Ты была моей первой любовью и моей последней любовью. Ты была моей окаянной любовью, Виктория. Моей любовью, которая не была любима в ответ.
* * *
В воскресенье утром ничего не произошло.
Но после обеда ватную тишину разлегшихся в садах тел, отупевших от прохладного вина, белого и розового, которое пьется как вода, оцепенение тел, обездвиженных утомительным пищеварением, разорвали сирены двух полицейских машин, так же яростно, как звук выстрела. Мы с мамой удивленно переглянулись. Сирены были здесь редкостью; иногда ветер доносил до нас неприятную мелодию с автострады, с другой стороны. Эти звучали громче, они приближались, были совсем рядом. И вот они подъехали. Я кинулся навстречу. Две машины резко затормозили в нескольких метрах от нашего дома. Вышли пять человек, хлопнули дверцы. Секунду спустя они звонили в дверь Габриеля.
Тот пришел из сада в плавках. Он надевал рубашку, когда двое полицейских схватили его за обе руки.
– Вы Габриель Делаланд?
Несколько минут спустя его втолкнули в одну из двух машин, и обе сорвались с места.
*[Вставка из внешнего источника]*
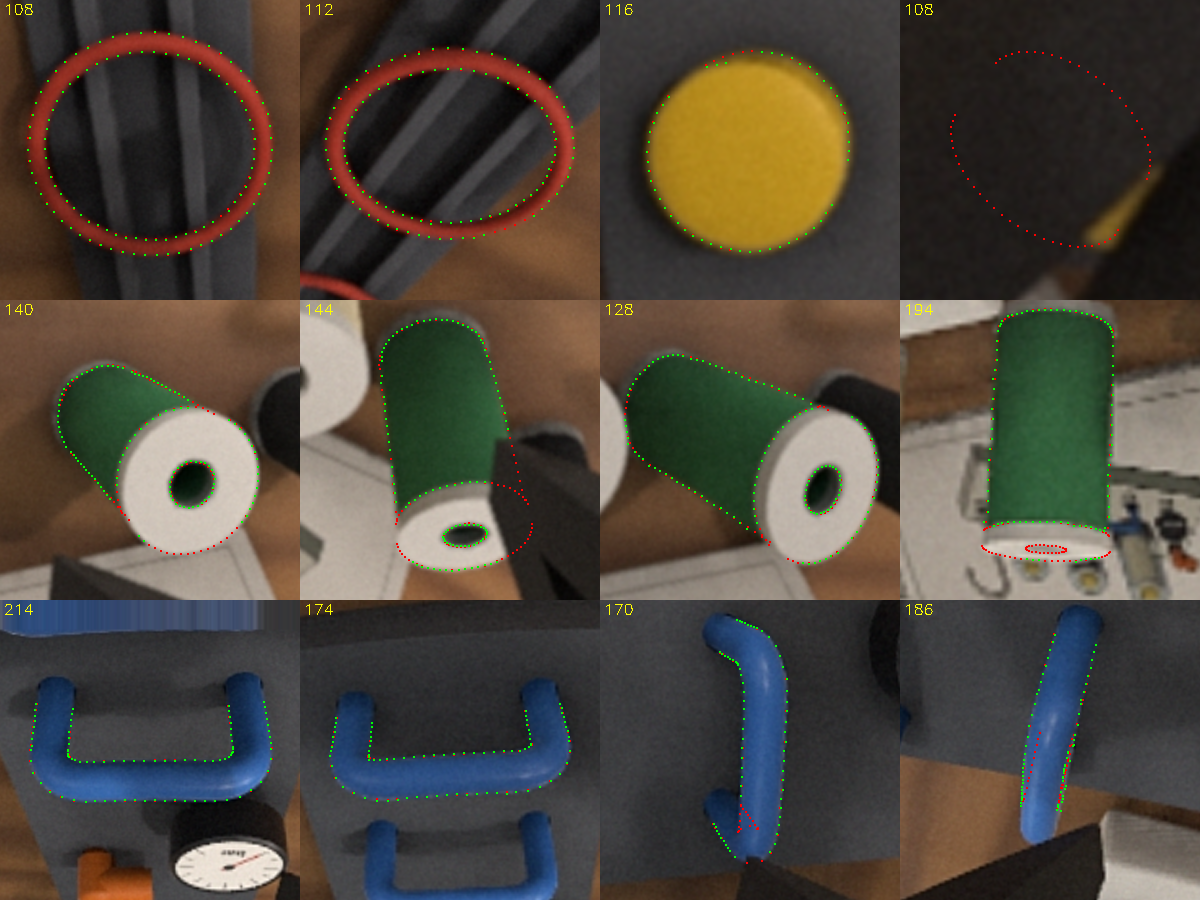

Мой рот был открыт, но крик не вырвался. Боль оставалась внутри. Тысячи лезвий терзали мое горло, сердце, живот. Мне показалось, что вся моя кровь испаряется, жизнь улетучивается. Мама кинулась ко мне, подхватила. Я падал, она удержала меня в падении.
Когда я стал выскальзывать, вытекать из ее рук, она не дала земле поглотить меня целиком.
* * *
Конечно, мы не сразу узнали, что произошло.
Невыносимое молчание уступило место самым тошнотворным догадкам. Пошел слух, что Габриель Делаланд надругался над ребенком. Экий красавчик, такие всегда голодны, это я вам говорю. Изнасиловал. Пошел слух, что он хотел ее похитить. Что в конечном счете известно об этом человеке? Очень мало. Пошел слух, что Виктория перерезала себе вены ножницами. Что она наглоталась таблеток, которые принимала ее мать. Поэтесса, представляете себе, такие берегут свои слова, не лекарства, пфф, как же все это печально. Такая красивая девчушка.
И так далее; все тревоги одних, все страхи других, чтобы заклясть злую судьбу. «Чем хорошо несчастье, – пел Лео Ферре[15]15
Лео Ферре (1916–1993) – популярный французский автор-исполнитель, франко-итальянский поэт, переводчик, певец и композитор, пианист монегасского происхождения; выпустил более 40 альбомов.
[Закрыть], – несчастье всегда чужое».
Я осаждал дом Виктории. Но ставни упорно оставались закрытыми. Иногда загорался свет в окнах ее комнаты. Даже банкир не выходил. Я провел весь понедельник, а потом и ночь маленьким верным псом, лежащим на могиле хозяйки, – плохим псом, который не защитил ее, не спас.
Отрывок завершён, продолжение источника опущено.